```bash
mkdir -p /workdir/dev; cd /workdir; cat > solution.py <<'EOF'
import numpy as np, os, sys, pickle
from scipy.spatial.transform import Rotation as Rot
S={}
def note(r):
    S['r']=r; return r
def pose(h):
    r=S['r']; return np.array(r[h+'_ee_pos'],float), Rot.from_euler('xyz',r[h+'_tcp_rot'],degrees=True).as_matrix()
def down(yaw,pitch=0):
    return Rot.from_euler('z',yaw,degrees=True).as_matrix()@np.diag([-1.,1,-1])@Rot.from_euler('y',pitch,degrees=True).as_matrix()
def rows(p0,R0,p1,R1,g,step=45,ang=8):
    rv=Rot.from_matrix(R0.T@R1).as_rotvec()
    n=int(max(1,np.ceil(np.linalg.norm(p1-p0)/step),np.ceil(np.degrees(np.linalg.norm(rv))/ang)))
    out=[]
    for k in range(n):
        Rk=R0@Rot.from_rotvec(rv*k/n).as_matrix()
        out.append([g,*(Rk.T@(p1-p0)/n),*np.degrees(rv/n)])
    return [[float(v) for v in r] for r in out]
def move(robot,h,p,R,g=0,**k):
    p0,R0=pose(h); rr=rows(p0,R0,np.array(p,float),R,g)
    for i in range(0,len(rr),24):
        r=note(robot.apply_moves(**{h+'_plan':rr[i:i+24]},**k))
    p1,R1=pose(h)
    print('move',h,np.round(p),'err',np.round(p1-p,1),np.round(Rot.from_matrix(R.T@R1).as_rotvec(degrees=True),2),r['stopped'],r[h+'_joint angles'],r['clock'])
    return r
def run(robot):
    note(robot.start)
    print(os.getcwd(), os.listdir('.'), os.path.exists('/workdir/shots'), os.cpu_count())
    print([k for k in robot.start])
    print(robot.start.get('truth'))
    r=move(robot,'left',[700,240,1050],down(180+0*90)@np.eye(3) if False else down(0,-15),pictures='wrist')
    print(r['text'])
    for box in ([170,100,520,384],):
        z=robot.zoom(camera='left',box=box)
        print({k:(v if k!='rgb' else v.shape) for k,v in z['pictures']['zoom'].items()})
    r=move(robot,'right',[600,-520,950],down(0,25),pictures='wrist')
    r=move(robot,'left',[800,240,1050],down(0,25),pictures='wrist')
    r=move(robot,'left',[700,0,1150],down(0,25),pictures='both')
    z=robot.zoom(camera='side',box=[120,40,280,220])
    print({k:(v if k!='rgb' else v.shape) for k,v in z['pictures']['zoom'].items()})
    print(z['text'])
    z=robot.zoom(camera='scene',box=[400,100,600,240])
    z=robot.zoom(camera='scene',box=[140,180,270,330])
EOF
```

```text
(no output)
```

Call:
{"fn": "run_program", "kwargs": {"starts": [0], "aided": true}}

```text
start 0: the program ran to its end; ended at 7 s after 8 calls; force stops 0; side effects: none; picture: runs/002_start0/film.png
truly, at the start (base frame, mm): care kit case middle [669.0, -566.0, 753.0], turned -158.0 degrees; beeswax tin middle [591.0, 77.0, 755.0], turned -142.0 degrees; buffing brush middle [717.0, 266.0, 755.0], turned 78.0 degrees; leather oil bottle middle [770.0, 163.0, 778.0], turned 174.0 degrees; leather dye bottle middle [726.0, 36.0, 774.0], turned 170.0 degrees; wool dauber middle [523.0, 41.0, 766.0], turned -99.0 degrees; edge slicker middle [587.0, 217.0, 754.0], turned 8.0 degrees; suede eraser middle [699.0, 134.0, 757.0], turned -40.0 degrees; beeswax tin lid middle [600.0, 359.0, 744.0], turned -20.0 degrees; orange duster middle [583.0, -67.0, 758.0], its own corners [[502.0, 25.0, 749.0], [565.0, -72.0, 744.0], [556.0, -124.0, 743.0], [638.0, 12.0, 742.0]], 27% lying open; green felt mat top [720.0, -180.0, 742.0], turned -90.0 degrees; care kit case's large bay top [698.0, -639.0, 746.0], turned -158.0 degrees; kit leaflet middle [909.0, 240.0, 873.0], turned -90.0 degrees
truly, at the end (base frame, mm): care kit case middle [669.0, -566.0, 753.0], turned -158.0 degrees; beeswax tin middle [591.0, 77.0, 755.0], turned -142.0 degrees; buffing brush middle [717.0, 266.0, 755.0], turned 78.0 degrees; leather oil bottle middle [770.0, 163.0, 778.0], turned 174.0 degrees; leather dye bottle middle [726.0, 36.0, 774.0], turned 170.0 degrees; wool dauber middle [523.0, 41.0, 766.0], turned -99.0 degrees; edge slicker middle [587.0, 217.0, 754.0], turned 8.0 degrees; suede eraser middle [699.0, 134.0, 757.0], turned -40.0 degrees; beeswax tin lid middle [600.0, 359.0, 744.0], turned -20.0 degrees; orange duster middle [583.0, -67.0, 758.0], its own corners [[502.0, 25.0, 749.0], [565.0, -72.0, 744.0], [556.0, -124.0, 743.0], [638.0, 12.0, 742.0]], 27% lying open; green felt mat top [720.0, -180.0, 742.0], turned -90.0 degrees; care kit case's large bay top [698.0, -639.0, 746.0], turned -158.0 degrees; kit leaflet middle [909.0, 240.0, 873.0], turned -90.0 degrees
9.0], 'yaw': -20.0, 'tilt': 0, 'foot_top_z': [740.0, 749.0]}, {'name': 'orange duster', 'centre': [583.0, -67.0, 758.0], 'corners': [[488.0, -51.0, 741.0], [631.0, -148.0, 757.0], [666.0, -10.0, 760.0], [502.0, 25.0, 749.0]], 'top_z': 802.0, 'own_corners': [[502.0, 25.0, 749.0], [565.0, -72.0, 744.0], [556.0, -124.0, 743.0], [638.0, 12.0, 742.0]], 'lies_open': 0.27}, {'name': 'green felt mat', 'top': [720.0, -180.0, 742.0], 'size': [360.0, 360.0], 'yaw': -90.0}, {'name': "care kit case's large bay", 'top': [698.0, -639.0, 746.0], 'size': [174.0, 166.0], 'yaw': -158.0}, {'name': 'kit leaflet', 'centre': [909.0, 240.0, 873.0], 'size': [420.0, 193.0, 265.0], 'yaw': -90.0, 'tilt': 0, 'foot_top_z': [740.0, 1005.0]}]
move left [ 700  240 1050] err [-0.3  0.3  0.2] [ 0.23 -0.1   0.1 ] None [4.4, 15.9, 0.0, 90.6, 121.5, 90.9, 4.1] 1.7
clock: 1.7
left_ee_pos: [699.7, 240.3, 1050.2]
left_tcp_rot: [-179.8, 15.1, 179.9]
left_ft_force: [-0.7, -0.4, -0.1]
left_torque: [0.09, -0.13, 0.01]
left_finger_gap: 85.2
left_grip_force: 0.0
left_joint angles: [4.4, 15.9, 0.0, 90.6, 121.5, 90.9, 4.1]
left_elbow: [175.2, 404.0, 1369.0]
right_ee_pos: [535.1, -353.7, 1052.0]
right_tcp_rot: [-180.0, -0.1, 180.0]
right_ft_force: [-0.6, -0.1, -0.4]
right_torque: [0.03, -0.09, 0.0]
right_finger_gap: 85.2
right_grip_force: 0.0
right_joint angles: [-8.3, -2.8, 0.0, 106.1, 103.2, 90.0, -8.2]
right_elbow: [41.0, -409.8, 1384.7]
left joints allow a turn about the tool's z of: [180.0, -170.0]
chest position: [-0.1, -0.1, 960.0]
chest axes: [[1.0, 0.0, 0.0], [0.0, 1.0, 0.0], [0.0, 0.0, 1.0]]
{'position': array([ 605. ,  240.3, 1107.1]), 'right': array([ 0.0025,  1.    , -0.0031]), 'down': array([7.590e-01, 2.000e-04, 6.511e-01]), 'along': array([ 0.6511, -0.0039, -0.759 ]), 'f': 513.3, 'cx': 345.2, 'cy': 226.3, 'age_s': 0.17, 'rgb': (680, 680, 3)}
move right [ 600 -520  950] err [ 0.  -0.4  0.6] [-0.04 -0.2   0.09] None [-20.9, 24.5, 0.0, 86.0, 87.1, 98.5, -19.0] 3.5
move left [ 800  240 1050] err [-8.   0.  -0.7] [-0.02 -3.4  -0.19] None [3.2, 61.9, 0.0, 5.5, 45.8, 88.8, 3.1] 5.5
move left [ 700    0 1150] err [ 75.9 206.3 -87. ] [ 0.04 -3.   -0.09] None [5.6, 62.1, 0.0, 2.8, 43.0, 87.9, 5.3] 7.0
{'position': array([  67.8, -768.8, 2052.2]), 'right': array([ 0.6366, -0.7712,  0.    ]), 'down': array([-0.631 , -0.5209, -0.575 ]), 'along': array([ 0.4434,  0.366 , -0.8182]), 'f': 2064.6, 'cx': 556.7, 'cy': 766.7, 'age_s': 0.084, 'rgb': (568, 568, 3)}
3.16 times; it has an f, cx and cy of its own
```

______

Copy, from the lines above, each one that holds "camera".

        z=robot.zoom(camera='left',box=box)
    z=robot.zoom(camera='side',box=[120,40,280,220])
    z=robot.zoom(camera='scene',box=[400,100,600,240])
    z=robot.zoom(camera='scene',box=[140,180,270,330])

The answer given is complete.